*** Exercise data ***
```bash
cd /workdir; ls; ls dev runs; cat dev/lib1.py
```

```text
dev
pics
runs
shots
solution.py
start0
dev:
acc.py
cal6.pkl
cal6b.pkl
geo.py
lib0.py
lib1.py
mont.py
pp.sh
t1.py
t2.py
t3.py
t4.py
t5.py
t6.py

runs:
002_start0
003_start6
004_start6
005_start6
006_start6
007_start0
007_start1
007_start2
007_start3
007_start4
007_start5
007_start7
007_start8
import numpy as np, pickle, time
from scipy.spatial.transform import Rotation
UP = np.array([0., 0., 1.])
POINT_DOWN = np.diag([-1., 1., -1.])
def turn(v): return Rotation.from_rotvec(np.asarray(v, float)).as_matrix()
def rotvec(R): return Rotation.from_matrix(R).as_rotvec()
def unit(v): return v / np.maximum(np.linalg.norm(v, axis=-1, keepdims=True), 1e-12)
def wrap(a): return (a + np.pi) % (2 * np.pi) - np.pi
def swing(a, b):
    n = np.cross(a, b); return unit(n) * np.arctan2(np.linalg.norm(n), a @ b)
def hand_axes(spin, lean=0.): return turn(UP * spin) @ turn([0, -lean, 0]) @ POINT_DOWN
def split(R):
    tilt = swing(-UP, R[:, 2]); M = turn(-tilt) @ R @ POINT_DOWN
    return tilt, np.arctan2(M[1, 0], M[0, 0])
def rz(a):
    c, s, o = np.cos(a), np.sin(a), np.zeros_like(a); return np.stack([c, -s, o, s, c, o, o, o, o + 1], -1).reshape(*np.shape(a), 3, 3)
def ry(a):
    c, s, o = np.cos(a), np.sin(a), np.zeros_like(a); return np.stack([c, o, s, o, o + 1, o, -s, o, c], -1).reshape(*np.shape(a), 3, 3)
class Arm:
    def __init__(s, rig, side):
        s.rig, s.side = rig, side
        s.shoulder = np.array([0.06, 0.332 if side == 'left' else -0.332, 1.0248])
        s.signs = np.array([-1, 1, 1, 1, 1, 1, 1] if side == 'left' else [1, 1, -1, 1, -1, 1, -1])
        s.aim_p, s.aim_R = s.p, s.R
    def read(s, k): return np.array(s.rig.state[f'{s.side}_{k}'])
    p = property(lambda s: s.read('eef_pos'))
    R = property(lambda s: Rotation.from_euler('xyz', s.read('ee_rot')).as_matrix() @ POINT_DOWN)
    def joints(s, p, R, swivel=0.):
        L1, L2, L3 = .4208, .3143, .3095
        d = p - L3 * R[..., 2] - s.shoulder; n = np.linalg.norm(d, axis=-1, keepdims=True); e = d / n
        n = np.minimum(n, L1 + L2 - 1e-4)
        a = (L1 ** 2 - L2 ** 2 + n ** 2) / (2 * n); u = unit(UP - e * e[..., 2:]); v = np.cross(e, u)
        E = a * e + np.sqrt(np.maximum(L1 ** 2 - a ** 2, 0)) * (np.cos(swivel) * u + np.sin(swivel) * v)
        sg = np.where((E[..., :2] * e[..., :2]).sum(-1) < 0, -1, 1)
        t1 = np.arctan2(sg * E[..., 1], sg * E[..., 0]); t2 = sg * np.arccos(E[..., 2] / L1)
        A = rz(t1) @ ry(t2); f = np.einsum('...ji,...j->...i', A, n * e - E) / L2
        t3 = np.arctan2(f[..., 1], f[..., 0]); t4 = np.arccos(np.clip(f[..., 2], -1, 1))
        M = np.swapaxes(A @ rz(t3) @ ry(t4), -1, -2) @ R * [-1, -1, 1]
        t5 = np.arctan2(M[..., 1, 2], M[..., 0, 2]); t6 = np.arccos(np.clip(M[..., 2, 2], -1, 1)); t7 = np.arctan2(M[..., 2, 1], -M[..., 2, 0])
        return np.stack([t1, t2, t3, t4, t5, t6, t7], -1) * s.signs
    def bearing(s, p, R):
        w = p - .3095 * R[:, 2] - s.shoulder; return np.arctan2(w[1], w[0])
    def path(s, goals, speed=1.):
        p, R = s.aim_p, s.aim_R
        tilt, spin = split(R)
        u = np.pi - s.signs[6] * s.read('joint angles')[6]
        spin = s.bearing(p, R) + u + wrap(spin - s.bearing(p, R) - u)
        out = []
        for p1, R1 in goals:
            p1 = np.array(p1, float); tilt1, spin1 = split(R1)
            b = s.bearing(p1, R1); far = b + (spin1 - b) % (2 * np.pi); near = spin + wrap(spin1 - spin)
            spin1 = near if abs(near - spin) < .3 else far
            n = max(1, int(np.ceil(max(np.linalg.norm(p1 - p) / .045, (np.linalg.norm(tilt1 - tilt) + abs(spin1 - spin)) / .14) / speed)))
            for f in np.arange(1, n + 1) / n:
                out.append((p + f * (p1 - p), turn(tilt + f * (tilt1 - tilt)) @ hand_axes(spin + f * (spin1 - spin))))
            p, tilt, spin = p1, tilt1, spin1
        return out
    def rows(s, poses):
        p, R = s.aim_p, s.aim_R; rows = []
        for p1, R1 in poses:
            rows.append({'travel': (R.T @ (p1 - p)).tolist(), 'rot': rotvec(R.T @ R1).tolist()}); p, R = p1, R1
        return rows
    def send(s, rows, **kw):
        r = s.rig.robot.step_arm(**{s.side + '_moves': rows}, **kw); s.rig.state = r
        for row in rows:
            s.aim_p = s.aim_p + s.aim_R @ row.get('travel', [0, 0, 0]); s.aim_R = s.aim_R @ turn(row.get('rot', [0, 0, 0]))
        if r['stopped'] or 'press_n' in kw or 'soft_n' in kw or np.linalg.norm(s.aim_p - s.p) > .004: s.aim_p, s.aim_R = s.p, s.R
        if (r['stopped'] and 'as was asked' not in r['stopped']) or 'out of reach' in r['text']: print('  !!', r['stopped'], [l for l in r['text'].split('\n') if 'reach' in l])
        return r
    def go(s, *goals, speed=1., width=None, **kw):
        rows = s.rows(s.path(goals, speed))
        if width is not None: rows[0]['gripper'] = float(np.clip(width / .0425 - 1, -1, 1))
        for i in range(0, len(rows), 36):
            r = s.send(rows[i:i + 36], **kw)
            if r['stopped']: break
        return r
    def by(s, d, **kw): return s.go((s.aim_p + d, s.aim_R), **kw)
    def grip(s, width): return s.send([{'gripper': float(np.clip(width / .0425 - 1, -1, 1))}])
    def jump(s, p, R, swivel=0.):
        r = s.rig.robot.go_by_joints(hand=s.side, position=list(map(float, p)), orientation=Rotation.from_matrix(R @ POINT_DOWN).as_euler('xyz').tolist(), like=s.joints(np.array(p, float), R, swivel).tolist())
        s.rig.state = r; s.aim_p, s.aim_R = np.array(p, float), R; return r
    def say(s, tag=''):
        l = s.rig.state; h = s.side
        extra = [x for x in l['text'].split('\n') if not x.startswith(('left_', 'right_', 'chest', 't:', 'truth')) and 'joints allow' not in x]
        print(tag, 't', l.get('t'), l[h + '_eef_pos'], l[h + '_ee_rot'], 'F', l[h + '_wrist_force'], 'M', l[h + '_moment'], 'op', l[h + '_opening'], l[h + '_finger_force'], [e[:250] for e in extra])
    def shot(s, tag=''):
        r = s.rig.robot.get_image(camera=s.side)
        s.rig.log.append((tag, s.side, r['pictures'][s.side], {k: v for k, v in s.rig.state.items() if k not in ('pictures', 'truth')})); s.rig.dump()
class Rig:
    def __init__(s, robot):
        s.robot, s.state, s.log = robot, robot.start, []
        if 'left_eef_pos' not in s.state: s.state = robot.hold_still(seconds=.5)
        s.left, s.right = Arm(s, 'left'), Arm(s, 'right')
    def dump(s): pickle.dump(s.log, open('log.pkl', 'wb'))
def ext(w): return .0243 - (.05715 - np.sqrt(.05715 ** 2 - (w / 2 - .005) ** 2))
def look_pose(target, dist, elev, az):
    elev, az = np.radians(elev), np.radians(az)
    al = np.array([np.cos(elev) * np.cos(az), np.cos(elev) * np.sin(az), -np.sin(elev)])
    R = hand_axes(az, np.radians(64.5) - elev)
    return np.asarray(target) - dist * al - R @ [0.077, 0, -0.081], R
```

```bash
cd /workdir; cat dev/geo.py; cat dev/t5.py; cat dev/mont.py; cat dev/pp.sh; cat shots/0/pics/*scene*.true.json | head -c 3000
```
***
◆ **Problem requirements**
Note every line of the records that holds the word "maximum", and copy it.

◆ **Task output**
def unit(v): return v / np.maximum(np.linalg.norm(v, axis=-1, keepdims=True), 1e-12)
        E = a * e + np.sqrt(np.maximum(L1 ** 2 - a ** 2, 0)) * (np.cos(swivel) * u + np.sin(swivel) * v)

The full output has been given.